RNAylation – a niche phenomenon or a widespread biological concept

RNAylation is a recently discovered posttranslational protein modification in which ADP‑ribosyltransferases (ARTs) covalently attach 5´-NAD-capped RNA (NAD-RNA) to proteins. To date, only one bacteriophage T4-encoded ART has been described to RNAylate its target proteins in E.coli. Since NAD-RNA and ARTs are present in all domains of life, RNAylation could be widespread in nature. This study aims to identify novel ARTs with RNAylation ability and investigate the occurrence of RNAylation in biological systems beyond the described interaction of E. coli and bacteriophage T4.
Here, we demonstrate that HopU1, an ART from Pseudomonas syringae, a phytopathogenic bacterium, can RNAylate its target protein GRP7 from Arabidopsis thaliana in vitro. We show that HopU1 modifies the same arginine residue of GRP7 in both ADP-ribosylations and RNAylations.
Our investigation of the substrate scope of HopU1 revealed that HopU1 prefers linear NAD-RNAs over NAD-RNAs with secondary structures for RNAylation. Further, we identified additional RNAylation targets of HopU1.

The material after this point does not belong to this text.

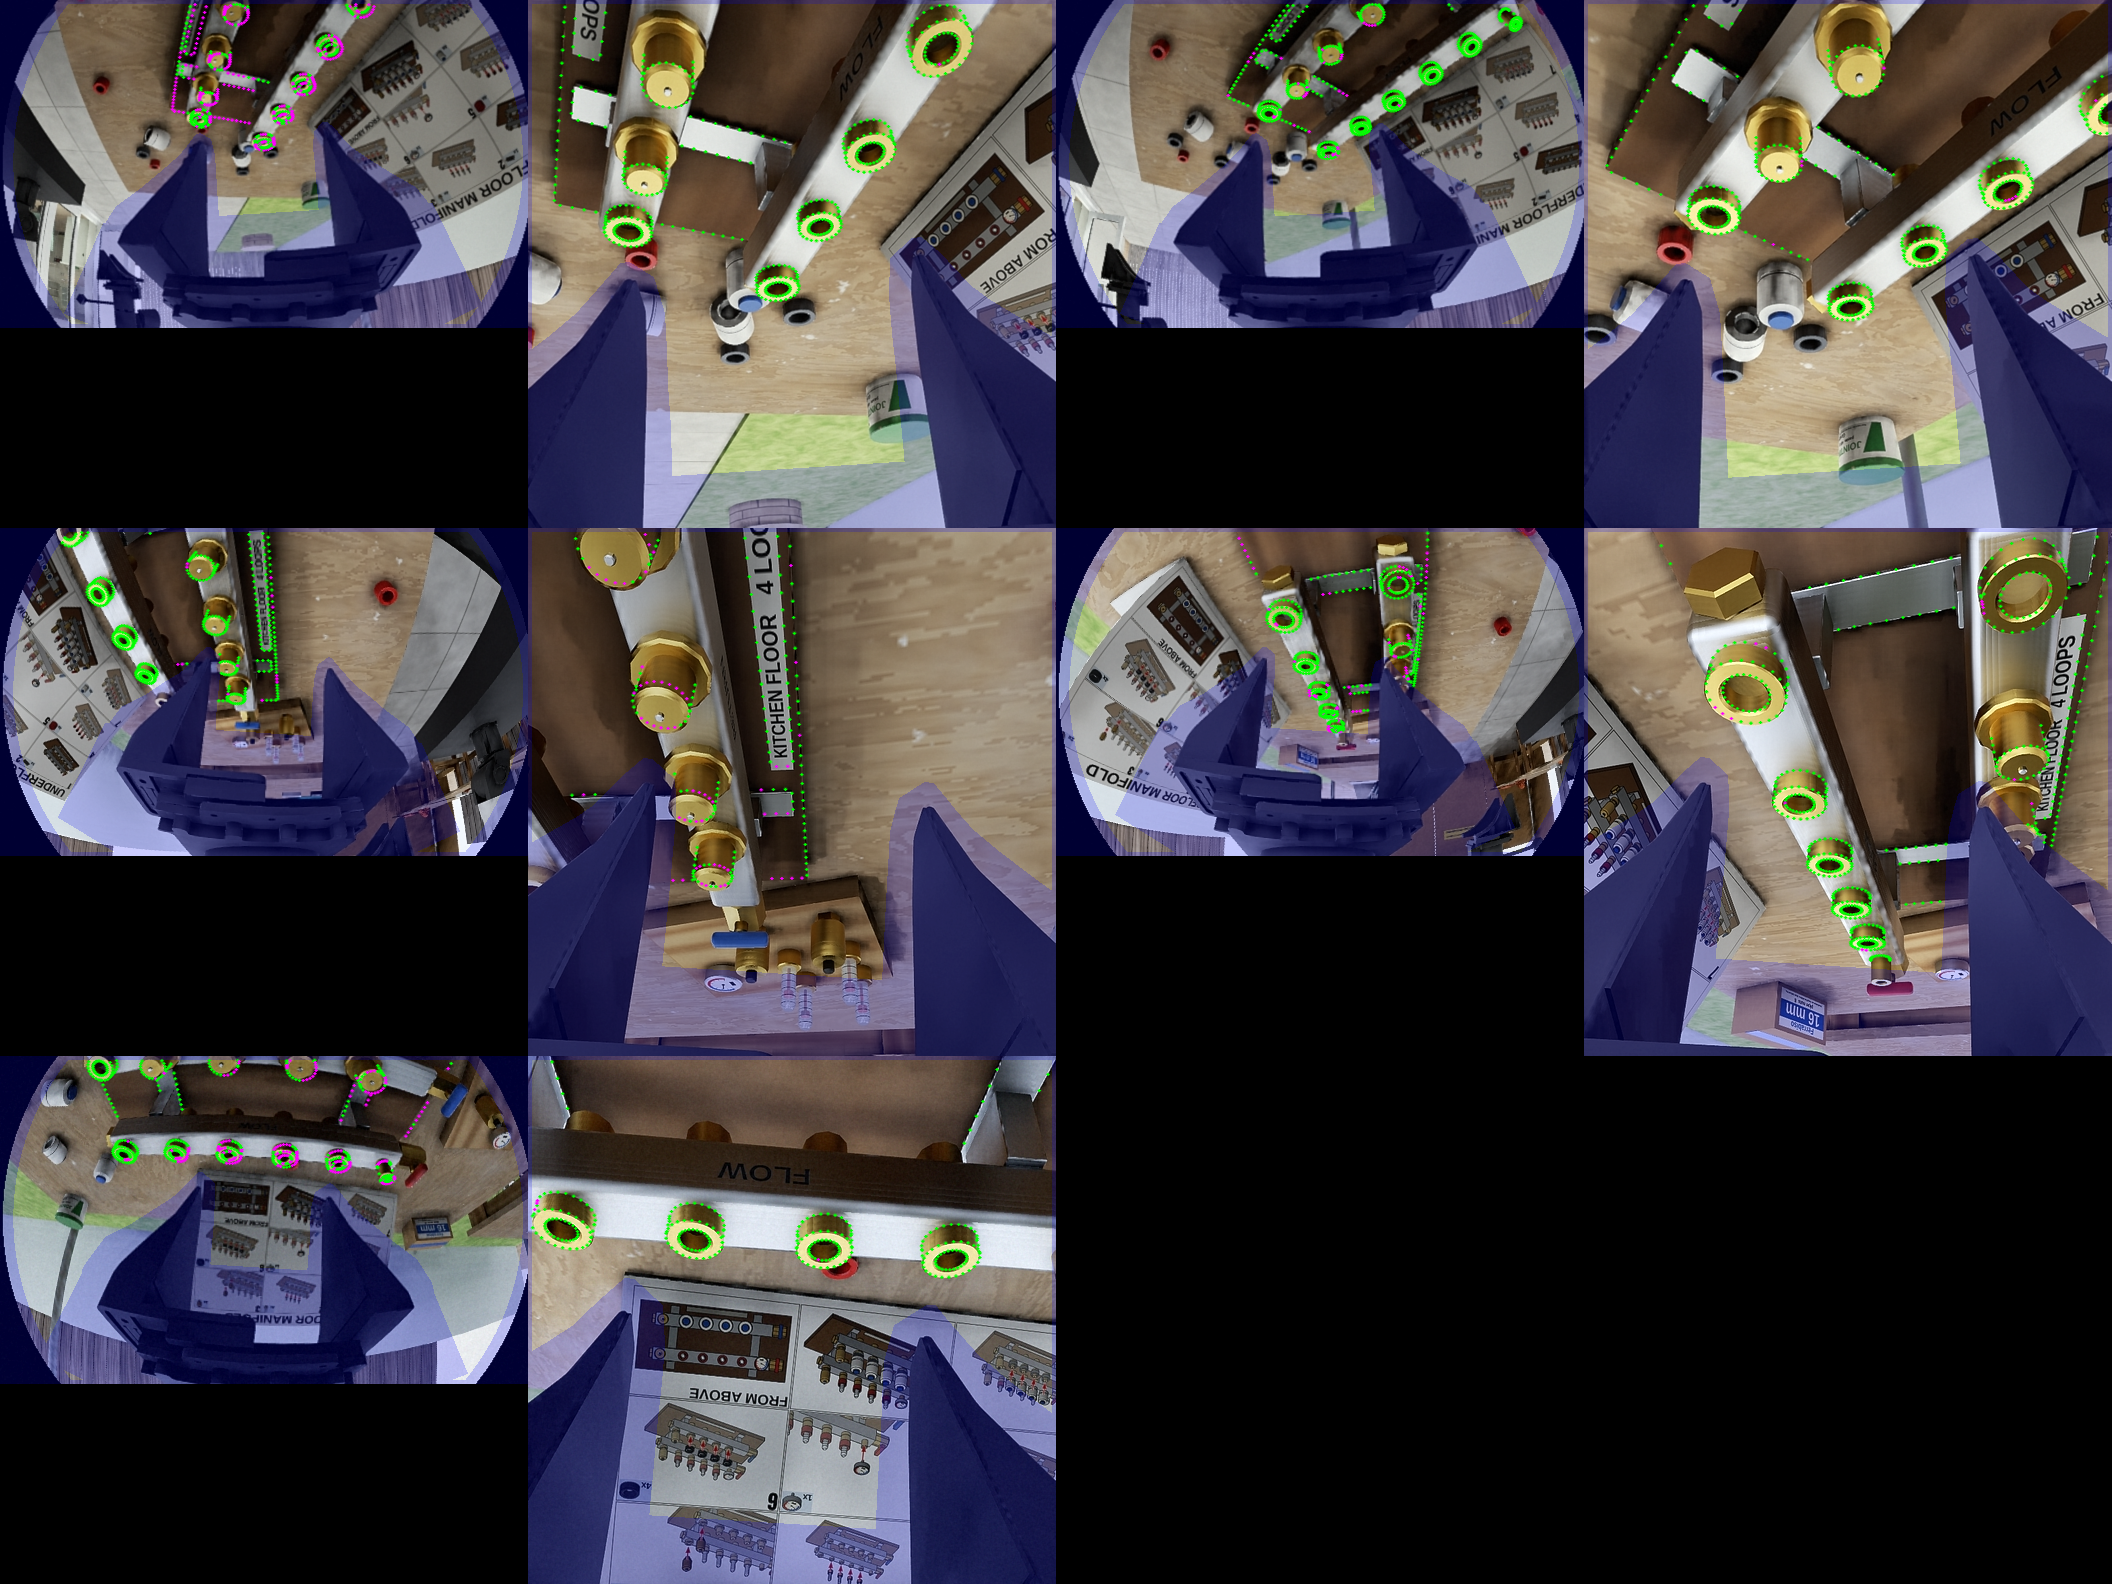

This work establishes HopU1 as the second described ART with RNAylation ability, suggesting that even more ARTs can catalyze RNAylations. Our results suggest the possible occurrence of RNAylation in the interaction between P. syringae and A. thaliana, representing the first described RNAylation in a eukaryotic system. These results indicate that RNAylation could be a widespread phenomenon.